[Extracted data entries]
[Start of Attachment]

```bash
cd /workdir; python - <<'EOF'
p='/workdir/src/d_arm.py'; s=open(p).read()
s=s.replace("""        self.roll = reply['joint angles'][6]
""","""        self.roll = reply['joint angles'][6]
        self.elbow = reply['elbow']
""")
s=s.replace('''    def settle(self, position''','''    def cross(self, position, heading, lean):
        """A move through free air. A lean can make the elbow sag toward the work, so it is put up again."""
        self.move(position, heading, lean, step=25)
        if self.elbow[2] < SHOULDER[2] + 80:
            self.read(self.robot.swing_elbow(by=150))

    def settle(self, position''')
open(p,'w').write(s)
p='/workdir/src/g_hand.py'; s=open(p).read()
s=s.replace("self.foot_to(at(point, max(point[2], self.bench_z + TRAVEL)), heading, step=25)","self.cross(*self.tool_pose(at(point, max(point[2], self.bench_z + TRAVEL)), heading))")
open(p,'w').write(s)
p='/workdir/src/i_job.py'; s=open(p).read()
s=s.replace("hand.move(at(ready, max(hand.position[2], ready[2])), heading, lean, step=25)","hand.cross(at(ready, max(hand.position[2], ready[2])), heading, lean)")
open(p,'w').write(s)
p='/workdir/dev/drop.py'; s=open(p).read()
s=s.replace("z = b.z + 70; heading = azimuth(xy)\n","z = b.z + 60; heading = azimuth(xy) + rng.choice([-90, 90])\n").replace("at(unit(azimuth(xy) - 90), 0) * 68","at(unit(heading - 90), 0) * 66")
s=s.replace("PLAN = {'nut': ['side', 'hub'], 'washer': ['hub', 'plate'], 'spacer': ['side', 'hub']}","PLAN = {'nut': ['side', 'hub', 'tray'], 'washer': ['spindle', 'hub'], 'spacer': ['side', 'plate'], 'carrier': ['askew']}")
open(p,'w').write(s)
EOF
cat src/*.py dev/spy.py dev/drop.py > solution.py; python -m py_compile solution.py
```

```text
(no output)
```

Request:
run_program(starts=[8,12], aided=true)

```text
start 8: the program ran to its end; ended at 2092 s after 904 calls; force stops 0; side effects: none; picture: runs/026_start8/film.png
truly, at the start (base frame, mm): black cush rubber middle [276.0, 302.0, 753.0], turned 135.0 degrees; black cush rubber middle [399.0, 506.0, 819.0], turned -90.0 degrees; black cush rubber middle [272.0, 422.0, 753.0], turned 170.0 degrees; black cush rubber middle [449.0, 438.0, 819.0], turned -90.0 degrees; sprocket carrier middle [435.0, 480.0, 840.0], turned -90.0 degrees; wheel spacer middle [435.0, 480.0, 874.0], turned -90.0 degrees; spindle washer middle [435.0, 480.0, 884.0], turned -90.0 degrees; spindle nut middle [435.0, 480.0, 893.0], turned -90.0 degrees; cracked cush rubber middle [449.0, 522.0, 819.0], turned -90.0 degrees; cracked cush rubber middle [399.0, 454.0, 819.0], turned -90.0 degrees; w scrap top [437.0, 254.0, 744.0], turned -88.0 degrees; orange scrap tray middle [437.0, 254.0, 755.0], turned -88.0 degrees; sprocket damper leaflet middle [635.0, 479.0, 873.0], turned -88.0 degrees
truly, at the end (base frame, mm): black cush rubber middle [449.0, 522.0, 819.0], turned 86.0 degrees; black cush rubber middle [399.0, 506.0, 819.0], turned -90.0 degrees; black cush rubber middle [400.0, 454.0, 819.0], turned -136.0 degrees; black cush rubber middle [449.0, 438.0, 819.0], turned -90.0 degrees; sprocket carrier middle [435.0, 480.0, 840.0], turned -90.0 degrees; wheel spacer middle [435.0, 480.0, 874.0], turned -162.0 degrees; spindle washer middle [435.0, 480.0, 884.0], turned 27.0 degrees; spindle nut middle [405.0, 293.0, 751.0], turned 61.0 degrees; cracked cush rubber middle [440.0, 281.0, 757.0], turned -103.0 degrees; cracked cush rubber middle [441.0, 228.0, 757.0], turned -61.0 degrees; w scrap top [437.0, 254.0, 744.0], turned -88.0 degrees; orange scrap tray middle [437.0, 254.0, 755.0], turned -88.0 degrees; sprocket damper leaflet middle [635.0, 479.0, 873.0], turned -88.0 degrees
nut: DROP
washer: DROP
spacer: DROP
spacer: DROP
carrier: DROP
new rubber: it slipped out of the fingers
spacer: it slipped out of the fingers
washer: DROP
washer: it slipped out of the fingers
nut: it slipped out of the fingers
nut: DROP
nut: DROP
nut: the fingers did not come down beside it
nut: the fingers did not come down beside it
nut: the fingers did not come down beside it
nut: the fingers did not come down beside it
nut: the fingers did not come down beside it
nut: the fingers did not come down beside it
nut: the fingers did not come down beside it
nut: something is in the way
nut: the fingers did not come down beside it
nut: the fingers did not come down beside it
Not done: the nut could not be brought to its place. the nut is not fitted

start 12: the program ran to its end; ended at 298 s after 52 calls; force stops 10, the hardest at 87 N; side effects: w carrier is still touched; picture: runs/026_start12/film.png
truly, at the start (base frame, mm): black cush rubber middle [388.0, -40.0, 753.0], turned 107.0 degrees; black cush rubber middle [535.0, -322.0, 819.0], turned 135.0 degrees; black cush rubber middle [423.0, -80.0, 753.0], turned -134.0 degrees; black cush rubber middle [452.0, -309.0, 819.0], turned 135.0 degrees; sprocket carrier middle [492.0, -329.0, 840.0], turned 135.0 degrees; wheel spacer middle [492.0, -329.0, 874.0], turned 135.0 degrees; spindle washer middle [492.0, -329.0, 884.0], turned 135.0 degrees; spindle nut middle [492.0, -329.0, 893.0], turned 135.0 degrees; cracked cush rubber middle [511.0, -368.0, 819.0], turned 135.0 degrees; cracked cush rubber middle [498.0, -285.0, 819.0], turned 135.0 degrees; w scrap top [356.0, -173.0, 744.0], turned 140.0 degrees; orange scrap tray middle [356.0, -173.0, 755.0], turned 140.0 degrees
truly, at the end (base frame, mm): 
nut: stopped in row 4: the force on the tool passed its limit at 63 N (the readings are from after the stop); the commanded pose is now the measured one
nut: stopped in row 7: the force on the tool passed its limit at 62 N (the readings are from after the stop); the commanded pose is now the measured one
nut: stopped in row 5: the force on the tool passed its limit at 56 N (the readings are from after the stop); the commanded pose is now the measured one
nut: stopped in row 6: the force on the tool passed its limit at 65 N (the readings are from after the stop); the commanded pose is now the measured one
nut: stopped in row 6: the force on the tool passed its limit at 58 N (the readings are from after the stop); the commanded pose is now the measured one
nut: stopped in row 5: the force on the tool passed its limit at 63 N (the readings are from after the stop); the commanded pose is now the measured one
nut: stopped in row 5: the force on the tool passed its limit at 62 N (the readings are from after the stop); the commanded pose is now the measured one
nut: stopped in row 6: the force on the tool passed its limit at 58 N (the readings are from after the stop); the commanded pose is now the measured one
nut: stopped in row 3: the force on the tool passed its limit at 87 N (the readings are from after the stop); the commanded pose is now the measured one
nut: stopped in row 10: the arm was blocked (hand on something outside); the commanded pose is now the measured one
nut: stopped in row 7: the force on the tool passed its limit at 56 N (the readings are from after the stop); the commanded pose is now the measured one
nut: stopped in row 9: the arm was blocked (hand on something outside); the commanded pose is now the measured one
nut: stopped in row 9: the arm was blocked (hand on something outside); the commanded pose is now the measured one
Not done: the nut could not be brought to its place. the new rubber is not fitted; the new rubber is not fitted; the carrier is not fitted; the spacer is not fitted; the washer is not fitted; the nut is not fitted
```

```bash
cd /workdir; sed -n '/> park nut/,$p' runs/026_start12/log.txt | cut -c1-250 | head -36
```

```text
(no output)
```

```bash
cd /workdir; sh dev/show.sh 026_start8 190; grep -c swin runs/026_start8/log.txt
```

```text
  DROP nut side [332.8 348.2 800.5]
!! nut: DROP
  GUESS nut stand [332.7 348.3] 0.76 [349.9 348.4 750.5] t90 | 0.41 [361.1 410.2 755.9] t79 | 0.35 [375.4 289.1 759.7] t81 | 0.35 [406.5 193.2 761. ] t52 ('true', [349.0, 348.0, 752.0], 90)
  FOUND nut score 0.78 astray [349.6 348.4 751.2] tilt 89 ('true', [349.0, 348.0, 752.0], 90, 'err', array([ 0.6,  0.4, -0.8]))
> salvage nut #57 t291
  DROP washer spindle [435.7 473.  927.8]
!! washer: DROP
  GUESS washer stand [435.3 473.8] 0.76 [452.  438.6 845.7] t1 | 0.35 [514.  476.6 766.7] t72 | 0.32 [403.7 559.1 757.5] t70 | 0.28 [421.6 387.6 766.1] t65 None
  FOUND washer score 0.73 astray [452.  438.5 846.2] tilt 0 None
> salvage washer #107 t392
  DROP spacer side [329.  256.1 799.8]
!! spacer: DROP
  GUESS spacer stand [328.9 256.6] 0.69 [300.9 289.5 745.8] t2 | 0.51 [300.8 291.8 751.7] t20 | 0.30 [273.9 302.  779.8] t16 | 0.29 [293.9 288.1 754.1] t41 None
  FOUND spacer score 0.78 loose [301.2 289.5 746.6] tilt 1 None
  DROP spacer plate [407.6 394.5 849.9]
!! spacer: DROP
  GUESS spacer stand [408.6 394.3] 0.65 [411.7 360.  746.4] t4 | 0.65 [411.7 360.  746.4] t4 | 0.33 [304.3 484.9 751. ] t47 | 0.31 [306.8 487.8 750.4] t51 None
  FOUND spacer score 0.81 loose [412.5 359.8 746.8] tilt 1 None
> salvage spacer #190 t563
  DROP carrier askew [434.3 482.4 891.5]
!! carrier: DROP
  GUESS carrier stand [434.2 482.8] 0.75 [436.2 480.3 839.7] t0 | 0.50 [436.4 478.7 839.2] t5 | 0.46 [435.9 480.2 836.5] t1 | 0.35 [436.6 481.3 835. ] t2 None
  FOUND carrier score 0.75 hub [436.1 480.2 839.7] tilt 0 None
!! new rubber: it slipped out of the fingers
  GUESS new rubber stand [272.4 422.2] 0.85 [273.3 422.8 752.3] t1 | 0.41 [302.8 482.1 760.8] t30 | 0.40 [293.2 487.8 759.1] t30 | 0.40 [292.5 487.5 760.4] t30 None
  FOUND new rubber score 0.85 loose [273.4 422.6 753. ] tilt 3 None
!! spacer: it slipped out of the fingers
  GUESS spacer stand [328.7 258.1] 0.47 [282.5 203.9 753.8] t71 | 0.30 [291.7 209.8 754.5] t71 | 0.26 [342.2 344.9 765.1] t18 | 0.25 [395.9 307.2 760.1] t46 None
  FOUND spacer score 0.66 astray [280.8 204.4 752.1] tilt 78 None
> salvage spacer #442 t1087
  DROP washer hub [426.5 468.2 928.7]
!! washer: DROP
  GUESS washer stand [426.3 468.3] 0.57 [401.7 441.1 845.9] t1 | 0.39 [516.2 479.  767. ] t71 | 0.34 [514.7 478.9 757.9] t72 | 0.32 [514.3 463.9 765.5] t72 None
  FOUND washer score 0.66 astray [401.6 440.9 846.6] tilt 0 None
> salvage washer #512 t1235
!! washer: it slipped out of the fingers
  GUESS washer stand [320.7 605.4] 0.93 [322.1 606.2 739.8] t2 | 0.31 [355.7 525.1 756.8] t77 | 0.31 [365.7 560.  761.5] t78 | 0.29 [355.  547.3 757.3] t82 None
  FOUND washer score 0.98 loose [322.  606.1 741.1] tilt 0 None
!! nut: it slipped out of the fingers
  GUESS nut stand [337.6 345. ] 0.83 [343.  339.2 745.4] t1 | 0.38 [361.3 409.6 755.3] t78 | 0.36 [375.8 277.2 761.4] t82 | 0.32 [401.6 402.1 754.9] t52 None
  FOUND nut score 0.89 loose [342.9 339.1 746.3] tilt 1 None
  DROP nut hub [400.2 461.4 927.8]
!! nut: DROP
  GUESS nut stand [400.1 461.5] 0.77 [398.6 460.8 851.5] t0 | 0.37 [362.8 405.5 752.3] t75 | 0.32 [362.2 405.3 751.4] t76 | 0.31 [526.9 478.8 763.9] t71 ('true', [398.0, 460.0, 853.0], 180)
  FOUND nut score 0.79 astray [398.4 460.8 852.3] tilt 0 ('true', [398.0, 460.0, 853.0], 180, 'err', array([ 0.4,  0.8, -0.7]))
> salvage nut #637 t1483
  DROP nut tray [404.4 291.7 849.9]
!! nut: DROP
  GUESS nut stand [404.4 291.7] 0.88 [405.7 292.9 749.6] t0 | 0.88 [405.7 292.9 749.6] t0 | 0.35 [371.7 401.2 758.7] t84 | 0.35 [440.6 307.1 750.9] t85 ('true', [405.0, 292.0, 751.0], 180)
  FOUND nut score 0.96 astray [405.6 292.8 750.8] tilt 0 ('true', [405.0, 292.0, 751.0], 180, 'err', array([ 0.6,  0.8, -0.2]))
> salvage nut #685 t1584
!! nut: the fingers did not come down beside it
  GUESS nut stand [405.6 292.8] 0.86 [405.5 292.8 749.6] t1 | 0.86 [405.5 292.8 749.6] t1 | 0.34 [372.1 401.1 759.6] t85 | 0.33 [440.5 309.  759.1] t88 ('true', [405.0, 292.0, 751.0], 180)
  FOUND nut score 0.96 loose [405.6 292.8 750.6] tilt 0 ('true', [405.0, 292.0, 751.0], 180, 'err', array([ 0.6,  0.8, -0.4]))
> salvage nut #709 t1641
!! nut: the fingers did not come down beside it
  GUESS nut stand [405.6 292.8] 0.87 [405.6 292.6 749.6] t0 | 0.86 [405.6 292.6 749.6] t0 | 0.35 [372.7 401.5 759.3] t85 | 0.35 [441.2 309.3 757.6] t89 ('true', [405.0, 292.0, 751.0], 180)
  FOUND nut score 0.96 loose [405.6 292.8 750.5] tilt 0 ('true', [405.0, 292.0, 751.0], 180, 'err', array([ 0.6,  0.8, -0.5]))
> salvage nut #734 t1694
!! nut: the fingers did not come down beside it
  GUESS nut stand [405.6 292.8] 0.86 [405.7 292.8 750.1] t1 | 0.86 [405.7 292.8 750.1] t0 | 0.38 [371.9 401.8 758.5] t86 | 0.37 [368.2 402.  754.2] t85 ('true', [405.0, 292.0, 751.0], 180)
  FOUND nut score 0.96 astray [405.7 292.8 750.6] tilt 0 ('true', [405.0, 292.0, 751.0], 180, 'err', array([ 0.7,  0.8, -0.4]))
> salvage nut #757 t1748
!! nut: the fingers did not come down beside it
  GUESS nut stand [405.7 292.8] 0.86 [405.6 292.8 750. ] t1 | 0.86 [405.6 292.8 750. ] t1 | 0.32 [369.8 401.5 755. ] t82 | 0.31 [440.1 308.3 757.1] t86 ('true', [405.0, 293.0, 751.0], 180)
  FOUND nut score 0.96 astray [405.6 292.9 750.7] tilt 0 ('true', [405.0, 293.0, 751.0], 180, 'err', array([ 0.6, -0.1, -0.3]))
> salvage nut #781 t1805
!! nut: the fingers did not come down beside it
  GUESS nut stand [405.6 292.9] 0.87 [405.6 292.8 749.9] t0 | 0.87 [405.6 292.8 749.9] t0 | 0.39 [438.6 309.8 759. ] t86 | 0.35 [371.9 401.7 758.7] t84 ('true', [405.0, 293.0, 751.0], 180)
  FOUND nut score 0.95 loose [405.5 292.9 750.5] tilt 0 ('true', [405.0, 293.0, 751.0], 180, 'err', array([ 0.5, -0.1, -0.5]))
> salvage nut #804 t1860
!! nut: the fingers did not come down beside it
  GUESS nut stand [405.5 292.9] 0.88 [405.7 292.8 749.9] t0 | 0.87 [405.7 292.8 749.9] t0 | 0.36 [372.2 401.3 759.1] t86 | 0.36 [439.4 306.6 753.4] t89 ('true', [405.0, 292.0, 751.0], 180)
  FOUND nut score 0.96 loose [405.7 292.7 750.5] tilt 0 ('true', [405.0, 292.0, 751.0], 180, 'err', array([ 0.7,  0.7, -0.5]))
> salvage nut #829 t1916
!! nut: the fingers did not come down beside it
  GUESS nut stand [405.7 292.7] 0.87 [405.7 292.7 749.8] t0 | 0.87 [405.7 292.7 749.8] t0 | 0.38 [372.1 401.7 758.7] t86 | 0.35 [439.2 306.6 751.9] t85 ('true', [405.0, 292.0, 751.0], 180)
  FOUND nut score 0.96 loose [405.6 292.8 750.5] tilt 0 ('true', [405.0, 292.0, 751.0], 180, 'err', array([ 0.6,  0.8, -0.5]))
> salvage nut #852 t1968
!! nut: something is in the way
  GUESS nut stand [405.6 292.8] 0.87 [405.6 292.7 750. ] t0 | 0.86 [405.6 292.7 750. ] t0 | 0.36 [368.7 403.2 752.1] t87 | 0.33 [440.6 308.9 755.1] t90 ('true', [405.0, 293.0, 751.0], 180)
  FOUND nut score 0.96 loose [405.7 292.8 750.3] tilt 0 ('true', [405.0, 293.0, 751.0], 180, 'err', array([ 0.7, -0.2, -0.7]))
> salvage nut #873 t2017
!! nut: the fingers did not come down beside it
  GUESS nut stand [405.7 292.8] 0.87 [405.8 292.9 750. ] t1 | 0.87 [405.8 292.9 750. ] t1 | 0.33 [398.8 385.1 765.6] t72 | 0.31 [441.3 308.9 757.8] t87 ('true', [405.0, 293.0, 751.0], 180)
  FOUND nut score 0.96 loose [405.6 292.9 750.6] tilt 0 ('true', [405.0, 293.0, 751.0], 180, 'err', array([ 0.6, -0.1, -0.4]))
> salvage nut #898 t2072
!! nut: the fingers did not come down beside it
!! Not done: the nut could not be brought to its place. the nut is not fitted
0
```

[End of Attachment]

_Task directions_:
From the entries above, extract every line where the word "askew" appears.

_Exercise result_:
s=s.replace("PLAN = {'nut': ['side', 'hub'], 'washer': ['hub', 'plate'], 'spacer': ['side', 'hub']}","PLAN = {'nut': ['side', 'hub', 'tray'], 'washer': ['spindle', 'hub'], 'spacer': ['side', 'plate'], 'carrier': ['askew']}")
  DROP carrier askew [434.3 482.4 891.5]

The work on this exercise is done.